Crane emitted a bellow of rage and struck wildly at Angus…. The fight was on, without the usual formality of a chip on the shoulder which is a part of the international law of Rainbow’s boydom. Pride compelled Crane; resolution, firmly fixed, made it impossible for Angus to retreat; indeed the idea of retreat did not come to him. He was standing up for himself in the primitive way in which alone he could vision standing up for himself. One swift glance he cast at Lydia Canfield, and she bobbed her head excitedly and threw a little smile to him.

It was nothing but a boys’ fight, a battle of ten-year-olds, of wild blows which found no mark, or which at worst could but blacken eye or blood the nose. Of such a fight the one notable thing to be observed is if courage shows its face or cowardice is forced to confession—yet it was a battle important in the career of one of the combatants as Marengo was important in the history of Bonaparte, for it marked in letters of red the turning point in Angus Burke’s life, his moment of emergence from the torpor which had lain like a frog concealing the Angus Burke who should have been.

Angus fought as he had challenged, phlegmatically, determinedly, one might almost say stolidly as a man goes about the uncongenial task of shingling a roof—and he won.
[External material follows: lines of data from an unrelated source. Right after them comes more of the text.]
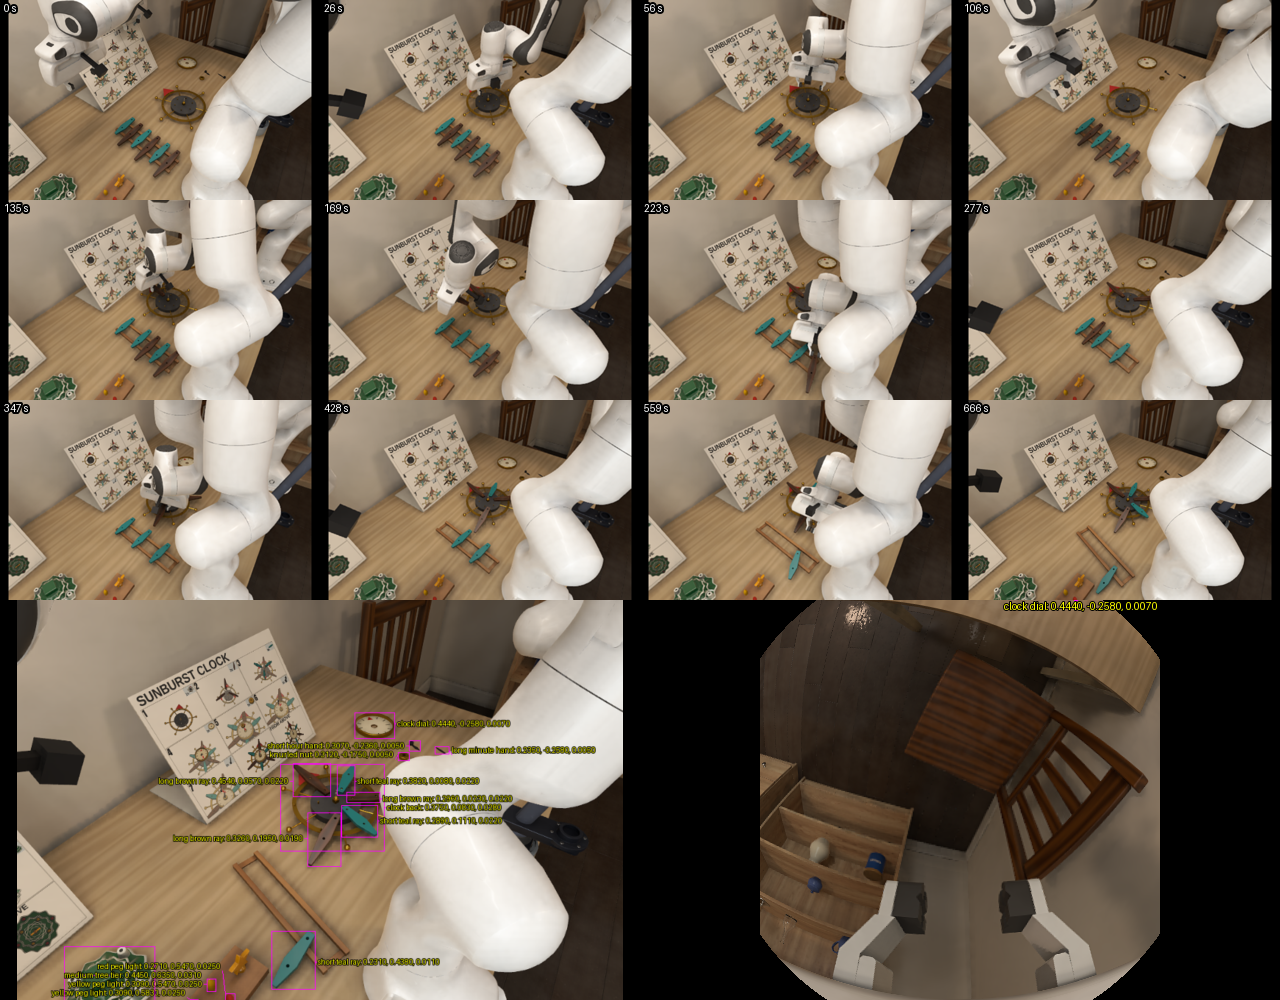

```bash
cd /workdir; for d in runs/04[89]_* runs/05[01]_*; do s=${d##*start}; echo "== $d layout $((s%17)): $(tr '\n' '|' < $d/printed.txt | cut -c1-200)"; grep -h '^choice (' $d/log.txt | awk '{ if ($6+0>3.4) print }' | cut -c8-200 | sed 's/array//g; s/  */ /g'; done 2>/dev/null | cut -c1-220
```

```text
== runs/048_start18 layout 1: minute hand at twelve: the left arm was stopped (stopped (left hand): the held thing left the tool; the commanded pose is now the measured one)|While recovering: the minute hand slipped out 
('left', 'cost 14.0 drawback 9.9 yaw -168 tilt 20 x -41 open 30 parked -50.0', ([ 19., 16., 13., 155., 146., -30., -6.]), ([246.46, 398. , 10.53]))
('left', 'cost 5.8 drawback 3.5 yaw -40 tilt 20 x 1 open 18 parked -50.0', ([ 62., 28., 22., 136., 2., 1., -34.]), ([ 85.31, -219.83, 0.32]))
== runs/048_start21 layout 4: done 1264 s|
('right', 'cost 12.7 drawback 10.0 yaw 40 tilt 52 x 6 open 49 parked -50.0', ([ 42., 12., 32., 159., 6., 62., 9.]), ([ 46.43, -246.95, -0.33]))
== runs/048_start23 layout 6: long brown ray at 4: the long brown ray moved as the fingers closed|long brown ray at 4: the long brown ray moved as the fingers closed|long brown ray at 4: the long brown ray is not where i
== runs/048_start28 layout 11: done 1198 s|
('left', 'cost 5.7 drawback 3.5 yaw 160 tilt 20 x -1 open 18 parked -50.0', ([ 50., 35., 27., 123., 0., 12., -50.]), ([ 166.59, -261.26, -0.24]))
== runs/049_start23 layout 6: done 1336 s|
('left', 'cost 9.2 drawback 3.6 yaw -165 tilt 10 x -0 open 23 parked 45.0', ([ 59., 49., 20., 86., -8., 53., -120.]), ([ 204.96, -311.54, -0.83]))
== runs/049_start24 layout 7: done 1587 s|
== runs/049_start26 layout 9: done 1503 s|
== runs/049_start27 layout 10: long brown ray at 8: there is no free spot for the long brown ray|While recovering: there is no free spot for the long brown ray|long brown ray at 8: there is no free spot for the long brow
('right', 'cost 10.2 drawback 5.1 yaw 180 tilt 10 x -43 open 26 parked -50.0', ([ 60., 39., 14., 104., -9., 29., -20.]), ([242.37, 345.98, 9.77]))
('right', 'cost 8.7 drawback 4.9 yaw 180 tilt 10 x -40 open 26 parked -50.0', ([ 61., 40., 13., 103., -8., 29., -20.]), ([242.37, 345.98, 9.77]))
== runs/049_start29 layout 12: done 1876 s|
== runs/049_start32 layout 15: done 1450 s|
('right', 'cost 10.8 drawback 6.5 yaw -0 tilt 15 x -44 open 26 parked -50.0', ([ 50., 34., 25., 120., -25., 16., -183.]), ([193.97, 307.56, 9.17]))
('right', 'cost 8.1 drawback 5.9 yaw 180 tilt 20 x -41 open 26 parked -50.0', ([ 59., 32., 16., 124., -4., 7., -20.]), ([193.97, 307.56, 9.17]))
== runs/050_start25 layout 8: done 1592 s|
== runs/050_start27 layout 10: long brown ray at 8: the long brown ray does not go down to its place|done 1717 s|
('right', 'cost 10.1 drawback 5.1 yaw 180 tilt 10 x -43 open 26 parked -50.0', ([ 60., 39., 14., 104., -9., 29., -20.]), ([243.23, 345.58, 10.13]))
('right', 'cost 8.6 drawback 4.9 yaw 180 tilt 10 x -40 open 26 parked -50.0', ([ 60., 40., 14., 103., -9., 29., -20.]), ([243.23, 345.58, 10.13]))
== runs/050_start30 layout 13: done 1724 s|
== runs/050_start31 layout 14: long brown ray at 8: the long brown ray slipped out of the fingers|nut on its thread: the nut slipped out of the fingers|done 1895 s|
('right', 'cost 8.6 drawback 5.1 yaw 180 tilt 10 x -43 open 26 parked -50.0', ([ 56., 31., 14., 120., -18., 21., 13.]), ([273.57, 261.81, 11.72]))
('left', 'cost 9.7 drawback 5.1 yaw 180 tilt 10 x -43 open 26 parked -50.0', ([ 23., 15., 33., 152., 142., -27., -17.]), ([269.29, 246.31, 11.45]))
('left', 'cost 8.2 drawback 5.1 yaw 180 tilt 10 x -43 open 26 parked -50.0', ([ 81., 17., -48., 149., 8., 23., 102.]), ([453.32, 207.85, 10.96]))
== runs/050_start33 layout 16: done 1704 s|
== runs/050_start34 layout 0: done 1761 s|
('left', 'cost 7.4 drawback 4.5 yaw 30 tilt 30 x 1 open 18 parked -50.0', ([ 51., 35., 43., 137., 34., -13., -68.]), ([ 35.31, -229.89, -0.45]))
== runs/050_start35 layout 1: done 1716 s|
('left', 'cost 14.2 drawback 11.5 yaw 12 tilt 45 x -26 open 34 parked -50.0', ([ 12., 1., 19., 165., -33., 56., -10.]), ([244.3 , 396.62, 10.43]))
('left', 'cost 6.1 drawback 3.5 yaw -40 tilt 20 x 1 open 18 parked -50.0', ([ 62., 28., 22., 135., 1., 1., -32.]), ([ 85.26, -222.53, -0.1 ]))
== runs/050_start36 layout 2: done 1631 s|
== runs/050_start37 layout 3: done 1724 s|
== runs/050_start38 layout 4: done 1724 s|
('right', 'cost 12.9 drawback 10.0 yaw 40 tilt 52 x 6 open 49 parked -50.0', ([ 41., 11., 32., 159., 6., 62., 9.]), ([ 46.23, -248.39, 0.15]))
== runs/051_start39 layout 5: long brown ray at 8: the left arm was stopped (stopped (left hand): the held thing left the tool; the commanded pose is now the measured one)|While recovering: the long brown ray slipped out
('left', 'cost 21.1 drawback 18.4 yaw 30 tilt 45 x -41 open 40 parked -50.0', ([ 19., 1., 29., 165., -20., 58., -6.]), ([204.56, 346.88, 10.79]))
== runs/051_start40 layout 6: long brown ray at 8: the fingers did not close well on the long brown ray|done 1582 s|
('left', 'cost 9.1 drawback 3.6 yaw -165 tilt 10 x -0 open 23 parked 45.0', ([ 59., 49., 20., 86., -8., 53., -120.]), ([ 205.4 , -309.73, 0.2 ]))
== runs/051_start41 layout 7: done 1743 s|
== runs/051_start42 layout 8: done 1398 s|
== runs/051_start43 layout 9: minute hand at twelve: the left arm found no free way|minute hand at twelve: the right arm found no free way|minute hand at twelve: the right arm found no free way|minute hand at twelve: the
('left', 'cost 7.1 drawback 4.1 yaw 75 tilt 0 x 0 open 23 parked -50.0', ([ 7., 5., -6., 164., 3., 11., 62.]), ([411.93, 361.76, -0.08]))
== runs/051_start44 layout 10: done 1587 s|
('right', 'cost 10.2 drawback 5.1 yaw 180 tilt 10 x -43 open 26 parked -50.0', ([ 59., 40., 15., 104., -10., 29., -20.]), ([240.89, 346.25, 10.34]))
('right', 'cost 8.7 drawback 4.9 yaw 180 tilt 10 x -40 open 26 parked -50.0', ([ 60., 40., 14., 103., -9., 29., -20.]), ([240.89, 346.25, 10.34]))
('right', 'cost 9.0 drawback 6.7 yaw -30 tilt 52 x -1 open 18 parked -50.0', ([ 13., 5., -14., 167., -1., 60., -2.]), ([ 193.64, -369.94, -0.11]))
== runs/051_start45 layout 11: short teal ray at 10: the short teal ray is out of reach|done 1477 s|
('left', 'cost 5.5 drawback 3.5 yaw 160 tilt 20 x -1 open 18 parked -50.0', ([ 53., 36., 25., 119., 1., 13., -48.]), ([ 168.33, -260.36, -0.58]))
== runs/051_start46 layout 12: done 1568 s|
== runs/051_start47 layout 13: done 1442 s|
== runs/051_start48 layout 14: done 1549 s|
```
Young Crane, presently, the worse by bruises and an eye which would have its story to tell, was crying the tears of the defeated.

A hand rested upon Angus Burke’s shoulder, and Alvin Trueman, who had emerged from the post office in time to be a spectator of the complete episode, turned the boy about firmly. “That’s enough,” said Trueman kindly. “Now shake hands and be friends.”

Angus stood without movement, uncertain, unequipped to meet this demand. Deep within him he felt dimly that it was not for him to take the initiative. Young Crane glared through his tears, muttered sullenly under his breath, and pushed his ashamed way through the little knot of spectators who had gathered from nowhere to watch the scrimmage. Angus stood uncertain; then, when Trueman’s hand dropped from his shoulder, he turned away from it all as from a bit of work completed, and started on his way to the post office. Lydia Canfield’s voice stopped him, an excited, musical chirrup. “You did stand up for yourself,” she said, and seemed to take a special pride in the thing as of her own doing. “If you hadn’t been in jail, and if it wasn’t for other things that, like anybody knows, make you kind of low down and beneath anybody’s notice and so you’re not fit to play with, why, I guess maybe I’d like you.” With which pronouncement, she skipped off light-heartedly, womanlike unaware or careless of the trouble she had caused.